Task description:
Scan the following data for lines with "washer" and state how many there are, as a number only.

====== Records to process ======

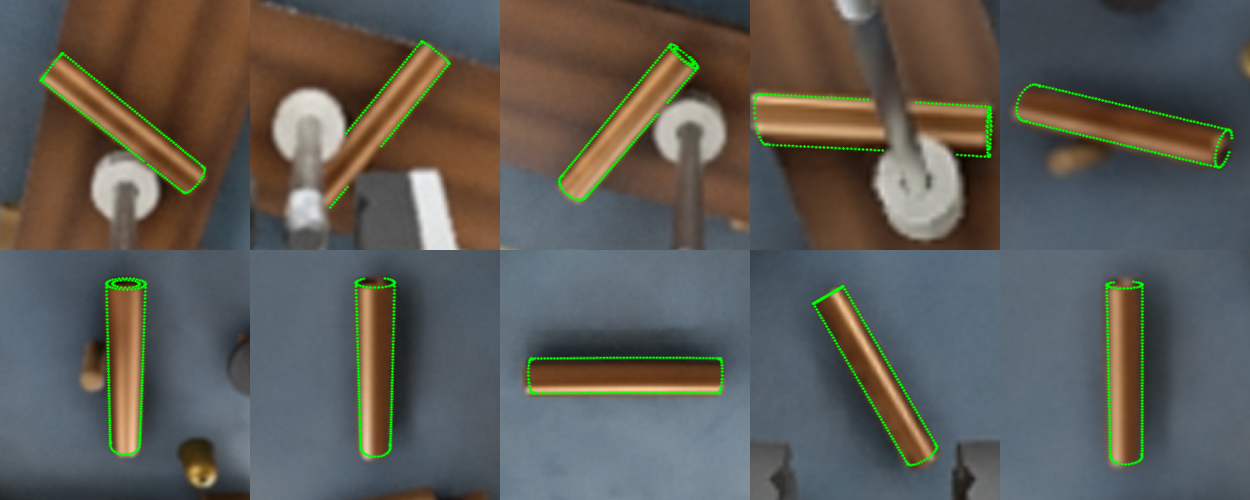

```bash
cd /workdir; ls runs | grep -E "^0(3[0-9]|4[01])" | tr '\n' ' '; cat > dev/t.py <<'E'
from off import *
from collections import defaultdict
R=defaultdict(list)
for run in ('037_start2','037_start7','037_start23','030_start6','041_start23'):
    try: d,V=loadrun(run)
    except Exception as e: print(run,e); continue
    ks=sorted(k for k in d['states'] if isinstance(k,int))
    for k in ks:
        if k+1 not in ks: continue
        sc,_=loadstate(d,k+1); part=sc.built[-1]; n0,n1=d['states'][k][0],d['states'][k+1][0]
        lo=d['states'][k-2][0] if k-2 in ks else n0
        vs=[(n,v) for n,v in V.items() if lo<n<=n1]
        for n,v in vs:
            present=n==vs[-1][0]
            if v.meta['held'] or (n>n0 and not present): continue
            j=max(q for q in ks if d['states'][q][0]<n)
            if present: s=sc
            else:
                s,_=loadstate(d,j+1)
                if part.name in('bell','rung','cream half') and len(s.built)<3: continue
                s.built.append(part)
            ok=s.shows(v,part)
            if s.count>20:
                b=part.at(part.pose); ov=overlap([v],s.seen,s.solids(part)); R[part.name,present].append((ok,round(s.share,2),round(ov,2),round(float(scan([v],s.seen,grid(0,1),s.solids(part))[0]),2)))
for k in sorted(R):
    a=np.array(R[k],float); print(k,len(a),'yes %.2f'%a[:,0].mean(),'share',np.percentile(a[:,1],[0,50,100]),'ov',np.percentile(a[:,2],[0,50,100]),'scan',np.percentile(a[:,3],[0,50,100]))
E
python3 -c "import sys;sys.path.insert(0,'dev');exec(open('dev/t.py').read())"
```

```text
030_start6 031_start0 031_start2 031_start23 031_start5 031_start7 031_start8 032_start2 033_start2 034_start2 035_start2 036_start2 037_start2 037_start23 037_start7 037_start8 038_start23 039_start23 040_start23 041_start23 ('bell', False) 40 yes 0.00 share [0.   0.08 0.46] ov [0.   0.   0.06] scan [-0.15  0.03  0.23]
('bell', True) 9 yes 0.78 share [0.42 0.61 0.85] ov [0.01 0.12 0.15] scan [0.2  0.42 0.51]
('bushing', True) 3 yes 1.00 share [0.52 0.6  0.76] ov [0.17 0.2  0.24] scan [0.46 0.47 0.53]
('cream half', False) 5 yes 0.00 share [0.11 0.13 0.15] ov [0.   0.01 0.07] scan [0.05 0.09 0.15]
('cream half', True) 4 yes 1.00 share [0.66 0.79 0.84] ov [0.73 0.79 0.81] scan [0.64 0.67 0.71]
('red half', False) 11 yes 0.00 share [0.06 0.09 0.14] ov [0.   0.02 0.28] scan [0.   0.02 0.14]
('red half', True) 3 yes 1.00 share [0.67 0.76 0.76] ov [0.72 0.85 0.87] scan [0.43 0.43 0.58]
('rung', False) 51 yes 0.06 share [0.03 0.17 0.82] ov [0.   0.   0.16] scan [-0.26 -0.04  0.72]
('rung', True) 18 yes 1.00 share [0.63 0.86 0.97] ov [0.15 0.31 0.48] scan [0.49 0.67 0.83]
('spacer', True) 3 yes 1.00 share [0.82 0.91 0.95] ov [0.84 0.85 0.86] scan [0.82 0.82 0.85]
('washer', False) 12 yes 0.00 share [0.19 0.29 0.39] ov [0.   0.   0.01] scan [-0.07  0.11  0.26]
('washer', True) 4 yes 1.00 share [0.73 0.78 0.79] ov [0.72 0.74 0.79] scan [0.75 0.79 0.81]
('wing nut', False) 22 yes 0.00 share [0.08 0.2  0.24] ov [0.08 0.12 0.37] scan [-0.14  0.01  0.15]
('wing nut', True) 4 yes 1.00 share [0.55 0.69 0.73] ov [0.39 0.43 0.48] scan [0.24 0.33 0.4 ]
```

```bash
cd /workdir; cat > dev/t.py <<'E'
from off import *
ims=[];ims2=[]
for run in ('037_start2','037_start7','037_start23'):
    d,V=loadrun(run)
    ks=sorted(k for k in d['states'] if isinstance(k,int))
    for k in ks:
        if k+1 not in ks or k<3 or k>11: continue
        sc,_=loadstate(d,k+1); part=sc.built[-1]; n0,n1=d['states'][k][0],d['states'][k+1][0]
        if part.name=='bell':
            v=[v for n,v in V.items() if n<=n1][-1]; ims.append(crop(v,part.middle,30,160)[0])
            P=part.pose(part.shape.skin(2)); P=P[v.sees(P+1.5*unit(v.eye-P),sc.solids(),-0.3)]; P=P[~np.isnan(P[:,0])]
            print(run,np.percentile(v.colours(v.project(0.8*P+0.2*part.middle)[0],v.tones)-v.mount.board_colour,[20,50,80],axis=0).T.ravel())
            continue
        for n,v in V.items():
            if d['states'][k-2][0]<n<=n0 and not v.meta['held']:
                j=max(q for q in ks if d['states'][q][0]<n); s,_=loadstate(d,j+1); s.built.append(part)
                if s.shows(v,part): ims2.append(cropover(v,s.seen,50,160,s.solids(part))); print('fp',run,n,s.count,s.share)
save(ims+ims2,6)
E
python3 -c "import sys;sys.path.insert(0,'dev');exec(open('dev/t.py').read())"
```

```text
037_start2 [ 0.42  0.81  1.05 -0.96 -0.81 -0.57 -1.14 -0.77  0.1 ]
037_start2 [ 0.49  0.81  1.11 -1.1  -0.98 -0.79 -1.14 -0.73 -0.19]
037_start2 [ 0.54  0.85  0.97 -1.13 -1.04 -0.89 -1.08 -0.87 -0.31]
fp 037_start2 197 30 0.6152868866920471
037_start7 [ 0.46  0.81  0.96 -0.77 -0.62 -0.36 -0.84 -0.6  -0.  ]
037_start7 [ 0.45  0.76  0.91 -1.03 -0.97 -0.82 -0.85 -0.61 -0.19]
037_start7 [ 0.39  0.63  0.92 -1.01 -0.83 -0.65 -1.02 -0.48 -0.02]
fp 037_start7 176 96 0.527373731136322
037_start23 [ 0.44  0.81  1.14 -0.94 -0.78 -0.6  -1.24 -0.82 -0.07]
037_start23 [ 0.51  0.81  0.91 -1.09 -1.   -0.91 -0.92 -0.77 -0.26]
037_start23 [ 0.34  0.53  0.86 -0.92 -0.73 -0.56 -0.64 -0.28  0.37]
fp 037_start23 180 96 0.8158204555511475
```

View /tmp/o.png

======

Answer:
2